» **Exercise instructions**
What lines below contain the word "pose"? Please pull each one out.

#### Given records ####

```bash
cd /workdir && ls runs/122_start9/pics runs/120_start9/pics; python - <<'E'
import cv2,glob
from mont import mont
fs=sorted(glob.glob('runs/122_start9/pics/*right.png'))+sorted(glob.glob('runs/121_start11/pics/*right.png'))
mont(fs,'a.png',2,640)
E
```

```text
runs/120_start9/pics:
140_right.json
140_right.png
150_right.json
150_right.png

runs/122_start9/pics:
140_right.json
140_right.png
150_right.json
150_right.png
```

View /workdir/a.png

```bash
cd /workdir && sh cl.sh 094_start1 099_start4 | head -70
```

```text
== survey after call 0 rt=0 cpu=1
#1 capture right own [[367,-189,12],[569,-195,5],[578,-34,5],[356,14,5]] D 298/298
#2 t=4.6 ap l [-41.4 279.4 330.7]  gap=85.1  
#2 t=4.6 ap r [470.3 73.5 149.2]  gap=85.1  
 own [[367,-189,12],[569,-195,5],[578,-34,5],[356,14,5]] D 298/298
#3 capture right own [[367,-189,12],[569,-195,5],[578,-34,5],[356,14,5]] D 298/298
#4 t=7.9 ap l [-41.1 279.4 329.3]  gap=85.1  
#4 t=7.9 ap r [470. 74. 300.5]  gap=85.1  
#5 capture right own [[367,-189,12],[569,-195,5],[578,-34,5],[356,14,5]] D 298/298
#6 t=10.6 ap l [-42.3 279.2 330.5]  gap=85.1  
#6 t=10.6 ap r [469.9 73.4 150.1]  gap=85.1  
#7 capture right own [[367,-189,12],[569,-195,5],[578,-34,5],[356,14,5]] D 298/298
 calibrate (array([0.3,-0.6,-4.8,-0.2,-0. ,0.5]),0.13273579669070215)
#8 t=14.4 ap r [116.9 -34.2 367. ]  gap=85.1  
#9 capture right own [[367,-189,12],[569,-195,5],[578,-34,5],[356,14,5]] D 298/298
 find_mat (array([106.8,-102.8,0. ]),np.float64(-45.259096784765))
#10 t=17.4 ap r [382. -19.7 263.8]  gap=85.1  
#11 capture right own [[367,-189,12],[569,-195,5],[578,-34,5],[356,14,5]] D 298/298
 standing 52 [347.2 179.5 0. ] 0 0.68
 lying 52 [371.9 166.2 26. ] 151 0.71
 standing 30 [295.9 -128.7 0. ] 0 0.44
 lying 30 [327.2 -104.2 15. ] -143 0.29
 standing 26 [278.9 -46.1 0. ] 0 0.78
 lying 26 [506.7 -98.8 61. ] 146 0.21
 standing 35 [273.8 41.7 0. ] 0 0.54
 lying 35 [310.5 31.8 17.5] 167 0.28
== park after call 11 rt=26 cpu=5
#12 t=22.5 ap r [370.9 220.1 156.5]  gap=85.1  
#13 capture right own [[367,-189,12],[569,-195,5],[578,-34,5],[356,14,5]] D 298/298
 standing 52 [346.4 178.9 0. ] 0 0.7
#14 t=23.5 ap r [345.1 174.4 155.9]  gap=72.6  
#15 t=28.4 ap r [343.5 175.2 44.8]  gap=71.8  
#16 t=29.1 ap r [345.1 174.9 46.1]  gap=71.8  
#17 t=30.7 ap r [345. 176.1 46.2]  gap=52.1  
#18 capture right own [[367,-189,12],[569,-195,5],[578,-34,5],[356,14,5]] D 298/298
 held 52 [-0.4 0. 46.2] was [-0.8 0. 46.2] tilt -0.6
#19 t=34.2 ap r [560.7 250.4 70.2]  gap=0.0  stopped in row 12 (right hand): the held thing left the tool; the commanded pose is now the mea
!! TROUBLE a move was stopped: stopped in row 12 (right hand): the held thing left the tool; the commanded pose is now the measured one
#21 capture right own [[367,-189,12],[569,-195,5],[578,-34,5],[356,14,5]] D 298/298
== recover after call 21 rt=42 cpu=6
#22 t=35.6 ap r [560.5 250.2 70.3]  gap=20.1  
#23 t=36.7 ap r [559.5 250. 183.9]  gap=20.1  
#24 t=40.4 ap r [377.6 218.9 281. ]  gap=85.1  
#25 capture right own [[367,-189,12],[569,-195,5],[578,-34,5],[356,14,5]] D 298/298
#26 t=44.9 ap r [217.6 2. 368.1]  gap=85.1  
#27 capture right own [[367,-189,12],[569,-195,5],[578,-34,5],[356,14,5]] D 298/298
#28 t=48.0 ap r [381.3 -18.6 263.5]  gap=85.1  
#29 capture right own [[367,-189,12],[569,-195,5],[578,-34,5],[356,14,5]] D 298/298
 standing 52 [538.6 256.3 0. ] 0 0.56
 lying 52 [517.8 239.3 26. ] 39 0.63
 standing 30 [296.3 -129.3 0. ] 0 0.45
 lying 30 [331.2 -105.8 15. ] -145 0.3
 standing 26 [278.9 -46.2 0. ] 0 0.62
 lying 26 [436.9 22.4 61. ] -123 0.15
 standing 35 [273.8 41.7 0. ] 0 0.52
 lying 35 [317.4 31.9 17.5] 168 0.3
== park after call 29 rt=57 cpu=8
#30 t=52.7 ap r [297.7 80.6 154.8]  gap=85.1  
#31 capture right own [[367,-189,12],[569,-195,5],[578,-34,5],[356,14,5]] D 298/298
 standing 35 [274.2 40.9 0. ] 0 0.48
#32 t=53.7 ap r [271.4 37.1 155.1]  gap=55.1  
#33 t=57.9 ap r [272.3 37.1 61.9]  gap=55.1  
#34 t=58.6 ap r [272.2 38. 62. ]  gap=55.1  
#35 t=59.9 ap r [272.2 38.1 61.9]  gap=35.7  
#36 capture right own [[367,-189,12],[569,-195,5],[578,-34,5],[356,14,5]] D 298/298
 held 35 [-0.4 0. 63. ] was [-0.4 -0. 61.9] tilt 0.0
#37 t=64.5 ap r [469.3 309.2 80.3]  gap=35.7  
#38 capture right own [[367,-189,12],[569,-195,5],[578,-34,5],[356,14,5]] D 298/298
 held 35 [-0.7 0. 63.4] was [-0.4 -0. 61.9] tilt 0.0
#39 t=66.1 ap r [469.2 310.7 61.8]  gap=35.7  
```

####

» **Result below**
#19 t=34.2 ap r [560.7 250.4 70.2]  gap=0.0  stopped in row 12 (right hand): the held thing left the tool; the commanded pose is now the mea
!! TROUBLE a move was stopped: stopped in row 12 (right hand): the held thing left the tool; the commanded pose is now the measured one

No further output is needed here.